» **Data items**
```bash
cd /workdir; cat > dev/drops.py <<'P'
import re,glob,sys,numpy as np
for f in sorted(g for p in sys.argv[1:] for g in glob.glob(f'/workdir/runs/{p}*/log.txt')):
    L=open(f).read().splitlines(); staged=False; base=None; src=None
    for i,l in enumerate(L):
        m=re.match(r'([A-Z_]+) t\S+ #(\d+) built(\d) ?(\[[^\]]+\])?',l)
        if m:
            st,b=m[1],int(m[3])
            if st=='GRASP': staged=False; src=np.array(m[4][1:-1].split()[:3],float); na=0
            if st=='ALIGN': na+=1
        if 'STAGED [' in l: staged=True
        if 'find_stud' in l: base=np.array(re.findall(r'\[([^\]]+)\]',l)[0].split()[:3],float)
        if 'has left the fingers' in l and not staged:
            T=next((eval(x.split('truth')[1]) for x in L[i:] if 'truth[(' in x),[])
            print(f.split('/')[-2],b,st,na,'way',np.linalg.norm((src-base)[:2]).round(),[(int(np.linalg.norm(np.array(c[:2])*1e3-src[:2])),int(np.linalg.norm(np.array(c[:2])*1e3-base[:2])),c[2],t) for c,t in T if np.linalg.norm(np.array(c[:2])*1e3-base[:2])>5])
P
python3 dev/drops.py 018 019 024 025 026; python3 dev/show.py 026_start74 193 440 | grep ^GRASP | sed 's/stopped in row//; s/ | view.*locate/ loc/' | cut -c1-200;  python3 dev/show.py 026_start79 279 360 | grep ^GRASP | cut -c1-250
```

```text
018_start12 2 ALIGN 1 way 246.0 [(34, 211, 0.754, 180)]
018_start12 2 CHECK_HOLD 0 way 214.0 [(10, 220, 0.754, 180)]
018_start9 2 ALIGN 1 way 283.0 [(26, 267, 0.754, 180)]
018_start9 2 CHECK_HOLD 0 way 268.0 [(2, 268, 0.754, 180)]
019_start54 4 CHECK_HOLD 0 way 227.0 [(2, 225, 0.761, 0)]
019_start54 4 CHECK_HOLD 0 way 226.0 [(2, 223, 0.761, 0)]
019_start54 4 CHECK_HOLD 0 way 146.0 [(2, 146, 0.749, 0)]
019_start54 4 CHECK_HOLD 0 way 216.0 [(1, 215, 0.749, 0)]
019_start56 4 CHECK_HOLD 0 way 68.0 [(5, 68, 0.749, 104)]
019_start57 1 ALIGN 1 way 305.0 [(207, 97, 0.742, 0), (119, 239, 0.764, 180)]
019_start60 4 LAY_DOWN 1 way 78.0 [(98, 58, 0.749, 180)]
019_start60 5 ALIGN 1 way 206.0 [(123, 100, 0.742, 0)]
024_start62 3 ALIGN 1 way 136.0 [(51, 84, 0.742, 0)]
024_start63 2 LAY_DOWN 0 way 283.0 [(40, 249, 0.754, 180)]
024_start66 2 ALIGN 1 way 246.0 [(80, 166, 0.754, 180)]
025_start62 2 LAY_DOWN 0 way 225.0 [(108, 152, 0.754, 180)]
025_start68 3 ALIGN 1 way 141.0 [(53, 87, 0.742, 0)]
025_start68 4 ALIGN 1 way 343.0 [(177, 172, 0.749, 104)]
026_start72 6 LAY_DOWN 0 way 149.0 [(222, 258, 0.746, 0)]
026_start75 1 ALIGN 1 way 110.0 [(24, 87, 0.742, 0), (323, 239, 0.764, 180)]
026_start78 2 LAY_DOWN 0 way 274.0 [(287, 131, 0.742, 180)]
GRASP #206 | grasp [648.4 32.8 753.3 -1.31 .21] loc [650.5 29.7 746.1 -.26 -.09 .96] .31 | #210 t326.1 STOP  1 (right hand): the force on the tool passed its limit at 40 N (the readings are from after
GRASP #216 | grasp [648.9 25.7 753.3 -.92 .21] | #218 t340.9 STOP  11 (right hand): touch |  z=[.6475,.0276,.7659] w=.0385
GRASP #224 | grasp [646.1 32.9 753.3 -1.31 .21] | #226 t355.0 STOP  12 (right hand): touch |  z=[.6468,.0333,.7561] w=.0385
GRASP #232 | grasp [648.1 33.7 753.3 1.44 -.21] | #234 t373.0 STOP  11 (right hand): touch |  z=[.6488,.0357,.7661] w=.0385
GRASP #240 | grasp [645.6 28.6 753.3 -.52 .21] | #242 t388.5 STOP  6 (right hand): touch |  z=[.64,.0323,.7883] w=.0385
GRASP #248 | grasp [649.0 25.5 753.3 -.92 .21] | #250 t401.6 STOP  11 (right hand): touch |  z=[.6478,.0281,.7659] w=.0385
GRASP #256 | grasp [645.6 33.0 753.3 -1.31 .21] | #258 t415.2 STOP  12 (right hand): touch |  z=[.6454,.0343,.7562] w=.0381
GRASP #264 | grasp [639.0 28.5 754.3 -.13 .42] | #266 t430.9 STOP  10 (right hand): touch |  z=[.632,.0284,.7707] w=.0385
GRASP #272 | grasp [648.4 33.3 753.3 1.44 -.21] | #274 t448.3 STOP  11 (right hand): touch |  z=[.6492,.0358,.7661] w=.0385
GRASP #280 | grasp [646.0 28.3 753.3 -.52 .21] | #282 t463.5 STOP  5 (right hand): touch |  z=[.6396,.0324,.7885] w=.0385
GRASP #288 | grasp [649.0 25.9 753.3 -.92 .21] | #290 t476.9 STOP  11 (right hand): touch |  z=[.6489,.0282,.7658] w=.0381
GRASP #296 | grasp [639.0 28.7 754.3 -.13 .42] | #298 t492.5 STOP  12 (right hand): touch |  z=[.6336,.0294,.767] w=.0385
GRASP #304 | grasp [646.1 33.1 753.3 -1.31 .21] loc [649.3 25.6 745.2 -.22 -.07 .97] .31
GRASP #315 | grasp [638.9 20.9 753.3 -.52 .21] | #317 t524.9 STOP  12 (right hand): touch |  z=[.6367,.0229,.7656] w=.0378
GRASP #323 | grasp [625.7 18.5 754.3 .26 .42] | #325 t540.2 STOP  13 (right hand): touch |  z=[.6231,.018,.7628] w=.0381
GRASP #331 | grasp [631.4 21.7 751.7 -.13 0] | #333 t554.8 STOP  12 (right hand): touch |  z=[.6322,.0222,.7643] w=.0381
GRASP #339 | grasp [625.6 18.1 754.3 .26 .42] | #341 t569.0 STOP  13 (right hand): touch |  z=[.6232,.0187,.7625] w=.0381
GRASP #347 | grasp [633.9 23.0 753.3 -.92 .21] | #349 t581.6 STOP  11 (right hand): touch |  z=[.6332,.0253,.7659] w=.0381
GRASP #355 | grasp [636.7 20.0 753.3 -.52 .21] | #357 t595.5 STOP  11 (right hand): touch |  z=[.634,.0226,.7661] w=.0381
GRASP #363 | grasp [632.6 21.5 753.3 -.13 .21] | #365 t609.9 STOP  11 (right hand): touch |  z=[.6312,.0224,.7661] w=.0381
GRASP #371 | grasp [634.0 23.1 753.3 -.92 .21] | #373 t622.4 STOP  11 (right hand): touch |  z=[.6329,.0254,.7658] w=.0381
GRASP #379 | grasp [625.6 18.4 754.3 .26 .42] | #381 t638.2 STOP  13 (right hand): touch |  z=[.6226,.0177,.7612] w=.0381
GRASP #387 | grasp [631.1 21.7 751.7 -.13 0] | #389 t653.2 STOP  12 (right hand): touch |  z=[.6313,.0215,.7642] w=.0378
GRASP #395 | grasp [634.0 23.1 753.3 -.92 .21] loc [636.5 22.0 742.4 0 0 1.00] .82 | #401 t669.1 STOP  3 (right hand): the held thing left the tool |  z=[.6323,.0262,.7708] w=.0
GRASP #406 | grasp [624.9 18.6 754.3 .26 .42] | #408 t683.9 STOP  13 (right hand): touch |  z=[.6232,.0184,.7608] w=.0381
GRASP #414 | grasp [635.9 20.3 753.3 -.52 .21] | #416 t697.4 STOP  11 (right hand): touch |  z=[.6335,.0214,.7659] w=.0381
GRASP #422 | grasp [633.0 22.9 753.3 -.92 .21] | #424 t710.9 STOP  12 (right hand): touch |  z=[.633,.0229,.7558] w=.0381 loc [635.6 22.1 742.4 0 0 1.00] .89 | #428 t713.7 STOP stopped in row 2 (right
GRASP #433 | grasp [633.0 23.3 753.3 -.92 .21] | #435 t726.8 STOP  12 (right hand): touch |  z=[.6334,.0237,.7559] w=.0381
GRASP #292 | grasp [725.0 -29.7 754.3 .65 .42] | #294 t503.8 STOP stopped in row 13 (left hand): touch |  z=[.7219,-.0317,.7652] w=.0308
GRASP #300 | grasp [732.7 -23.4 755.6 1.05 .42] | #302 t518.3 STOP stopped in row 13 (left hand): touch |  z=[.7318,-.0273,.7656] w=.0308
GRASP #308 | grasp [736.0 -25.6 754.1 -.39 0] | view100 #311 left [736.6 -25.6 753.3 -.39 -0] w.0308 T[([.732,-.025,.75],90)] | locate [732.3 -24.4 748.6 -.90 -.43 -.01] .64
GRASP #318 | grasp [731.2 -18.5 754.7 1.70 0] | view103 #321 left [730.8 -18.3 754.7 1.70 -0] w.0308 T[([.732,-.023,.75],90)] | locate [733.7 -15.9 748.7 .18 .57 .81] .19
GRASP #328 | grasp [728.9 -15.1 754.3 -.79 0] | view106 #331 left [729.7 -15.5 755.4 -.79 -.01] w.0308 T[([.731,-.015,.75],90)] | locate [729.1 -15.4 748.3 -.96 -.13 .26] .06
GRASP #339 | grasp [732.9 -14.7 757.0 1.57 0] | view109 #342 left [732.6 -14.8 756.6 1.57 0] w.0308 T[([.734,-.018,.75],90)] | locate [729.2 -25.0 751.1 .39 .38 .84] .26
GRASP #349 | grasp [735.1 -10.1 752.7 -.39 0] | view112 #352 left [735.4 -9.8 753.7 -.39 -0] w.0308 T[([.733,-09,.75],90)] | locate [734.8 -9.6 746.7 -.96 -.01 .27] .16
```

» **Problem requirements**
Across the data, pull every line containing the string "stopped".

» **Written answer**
python3 dev/drops.py 018 019 024 025 026; python3 dev/show.py 026_start74 193 440 | grep ^GRASP | sed 's/stopped in row//; s/ | view.*locate/ loc/' | cut -c1-200;  python3 dev/show.py 026_start79 279 360 | grep ^GRASP | cut -c1-250
GRASP #422 | grasp [633.0 22.9 753.3 -.92 .21] | #424 t710.9 STOP  12 (right hand): touch |  z=[.633,.0229,.7558] w=.0381 loc [635.6 22.1 742.4 0 0 1.00] .89 | #428 t713.7 STOP stopped in row 2 (right
GRASP #292 | grasp [725.0 -29.7 754.3 .65 .42] | #294 t503.8 STOP stopped in row 13 (left hand): touch |  z=[.7219,-.0317,.7652] w=.0308
GRASP #300 | grasp [732.7 -23.4 755.6 1.05 .42] | #302 t518.3 STOP stopped in row 13 (left hand): touch |  z=[.7318,-.0273,.7656] w=.0308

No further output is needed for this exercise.